In order to limit its spread, the European Union has included it in the list of invasive alien species of Union concern. It therefore cannot be imported, bred, transported, commercialized, or intentionally released into the environment in any of its member states.

== Ecology ==
This species prefers freshwater lakes with soft, muddy or silty bottoms, reservoirs, slow-moving freshwater rivers, streams, paddy fields, and ponds with aquatic grass, creeping at the bottom of the water or on aquatic grasses. It prefers lentic water bodies with silt, sand, and mud substrate in eastern North America, although it can survive in slower regions of streams as well. It can tolerate conditions in stagnant waters near septic tanks.

This species has been found in waters in eastern North America with pH 6.5–8.4, calcium concentration of 5–97 ppm, magnesium concentration of 13–31 ppm, oxygen concentration of 7–11 ppm, depths of 0.2–7m, conductivity of 63–400 μmhos/cm, and sodium concentration of 2–49 ppm.

The optimal water temperature for it to grow and develop is between 20 and 28 °C. It will hibernate while water temperature is lower than 10-15 °C or higher than 30 °C.

=== Feeding habits ===
Cipangopaludina chinensis feeds non-selectively on organic and inorganic bottom material as well as benthic and epiphytic algae, mostly by scraping, but diatoms are probably the most nutritious food it ingests at sites in eastern North America.

This species is primarily an algae eater in an aquarium context.

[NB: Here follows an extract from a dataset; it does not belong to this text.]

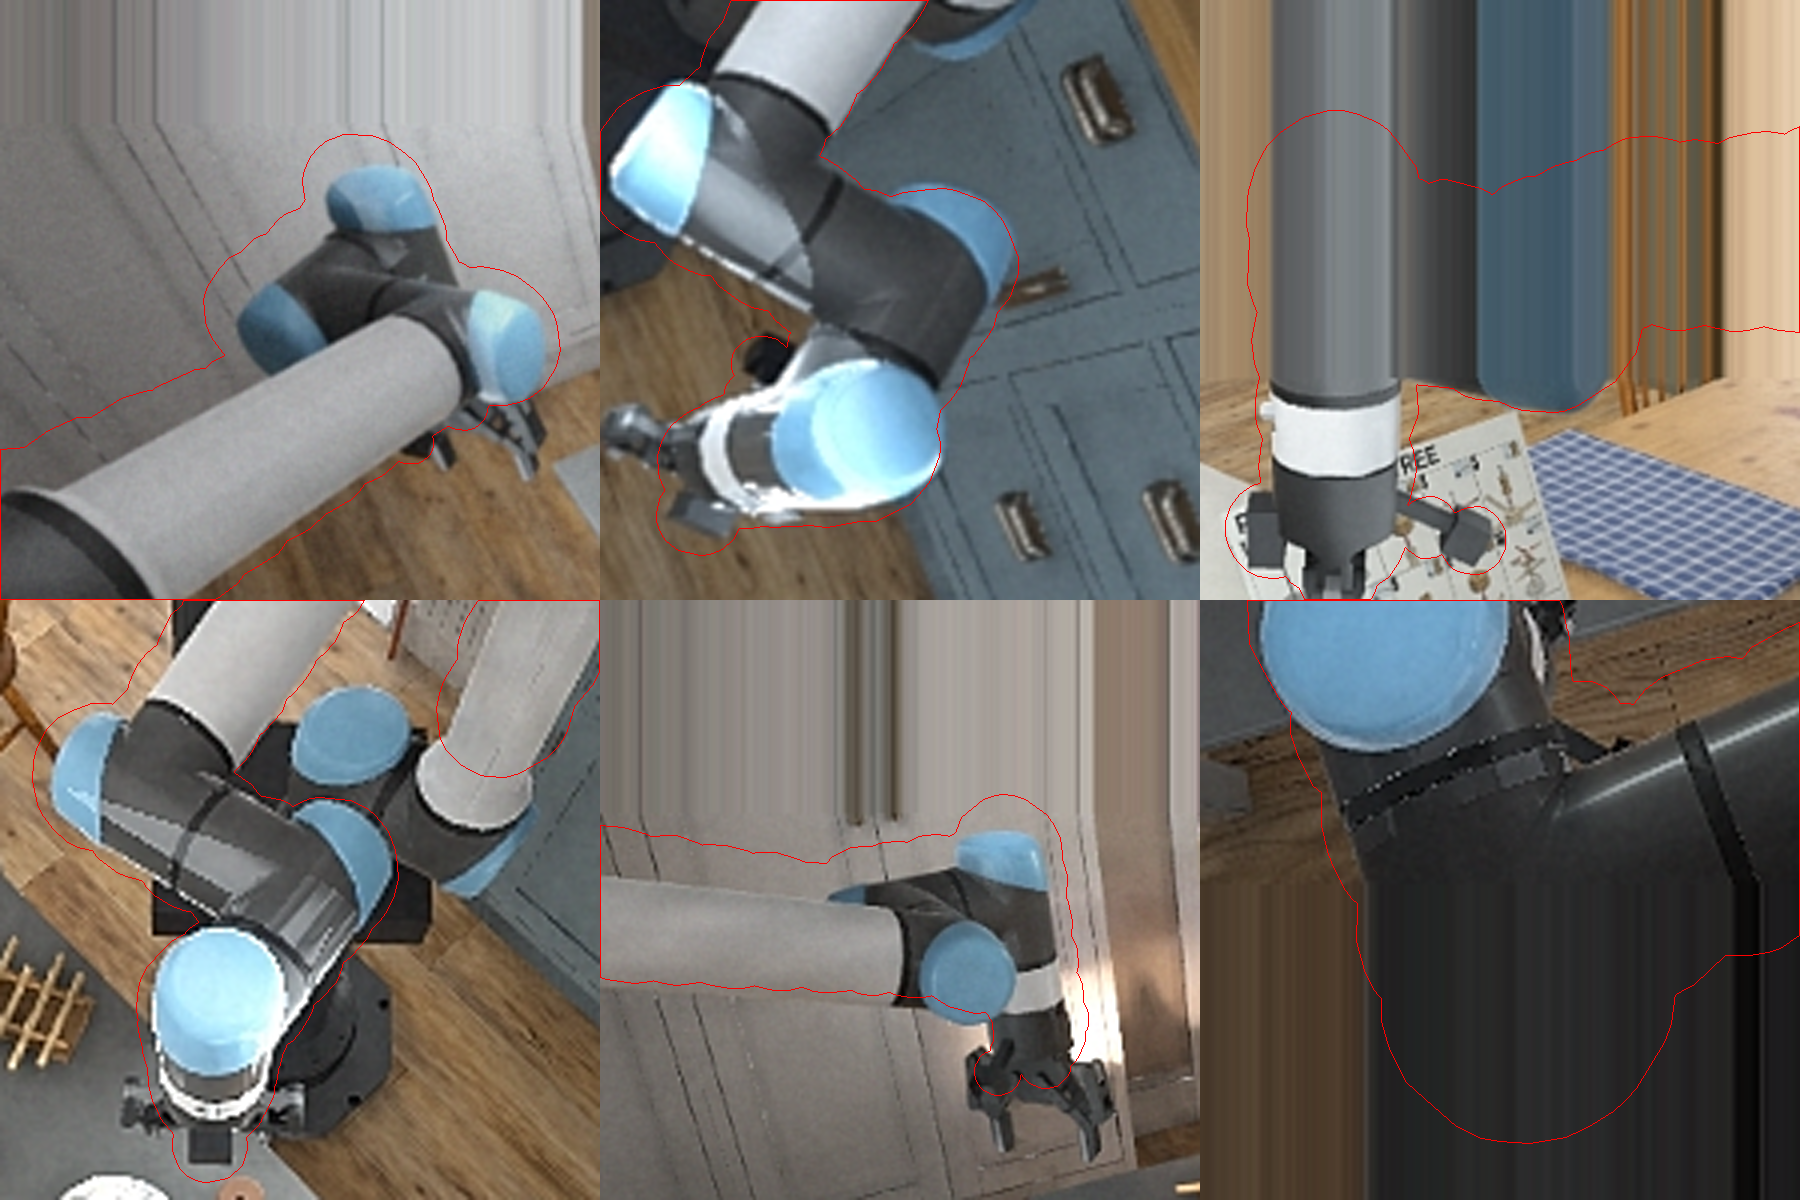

These snails are popular in freshwater aquariums because they do not eat fish eggs or plants, they do not overpopulate the aquarium, and they close up if there is a water problem, giving people an indication that something is wrong a few weeks before the fish die.

=== Life cycle ===
Reproduction is initiated sexually. This species is ovoviviparous. Females live up to 5 years, while males live up to 3, occasionally 4 years. Female fecundity is usually greater than 169 young in a lifetime, and may reach up to 102 for any given brood. All females generally contain embryos from May to August and young are born from June through October in eastern North America in shallow water, then females begin migrating to deeper water for the winter in the fall. Females bear more young in their 4th and 5th years than in other years.

=== Parasites ===
Bellamya chinensis serves in its native habitat as a host and a vector to numerous parasites including:

As an intermediate host for:
- Echinochasmus elongatus
- Echinochasmus redioduplicatus
- Echinochasmus rugosus
- Eupariphium ilocanum
- Eupariphium recurvatum
- Echinostoma macrorachis
- Echinostoma cinetorchis in Korea - this parasite may infect humans.
- It is also a common host to larvae of echinostomes in the Kinmen islands.

Parasites of Bellamya chinensis include trematode Aspidogaster conchicola.

== Human use ==
This species constitutes one of the three predominant freshwater snails found in Chinese markets. This snail is extensively used as part of the human diet in most places in China because the meat of the snail is considered delicious, being rich in nutrition, with high protein and low fat content. Moreover, in China it is also used as a medicine for treatment of digestive disease.

Its shells are abundant in archaeological sites in the Guanzhong Basin of Northwestern China from the Mid-Late Neolithic age. These are remains of prehistoric meals. The flesh was eaten mainly as subsidiary food.

This snail is also one of the rice field snail species traditionally eaten in Thailand.